A new innovation project “Personae” will provide easier access to personalised digital treatment for patients with depression through Monsenso’s digital health platform. The project leverages patient-reported outcomes and AI to screen patients and to deliver a treatment tailored to the individual patients’ needs.

According to the WHO, more than one billion people worldwide have mental disorders, but the number of individuals receiving help is alarmingly low. In Western Europe, for instance, only half of the citizens with anxiety or depression receive relevant treatment. At the same time, the healthcare system is challenged by a shortage of healthcare professionals.

Therefore, Innovation Fund Denmark is funding the development of a personalised treatment based on Monsenso’s digital health solution, which will leverage artificial intelligence to tailor the treatment to the individual patient’s needs.

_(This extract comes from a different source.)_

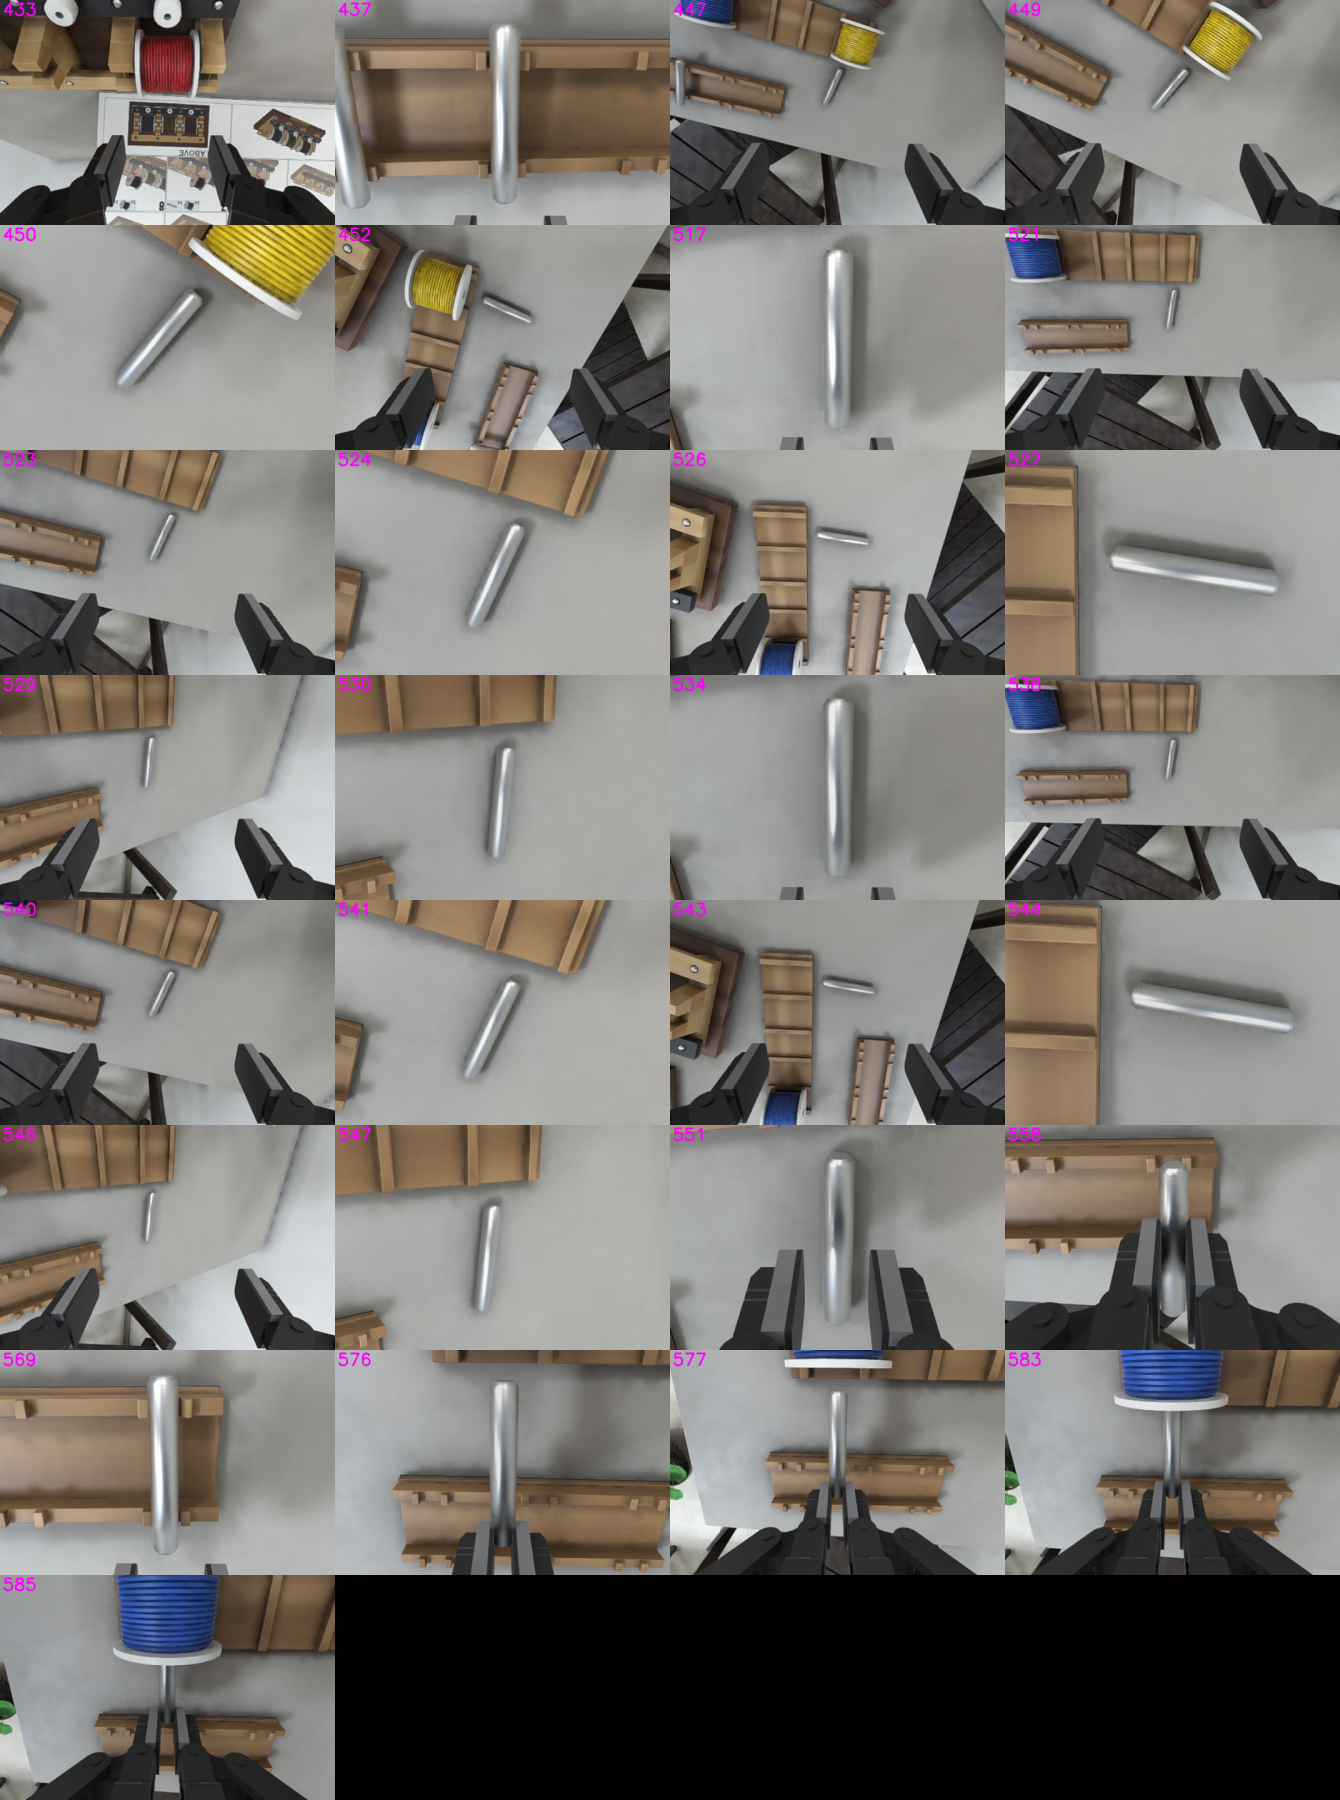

Today, digital programs provide evidence-based treatment to citizens with depression, for example in the Danish clinic” Internetpsykiatrien”. Research shows that such programs have the same effect on citizens with mild to moderate depression as physical therapy sessions. The potential is huge, with thousands of citizens on waiting lists or receiving no relevant support at all. However, delivering a personalised intervention to everyone is challenging. Some patients benefit from a fully automated, digital treatment program, others need their treatment program supported by a psychologist, and yet other patients with complex life situations need physical meetings with their healthcare providers.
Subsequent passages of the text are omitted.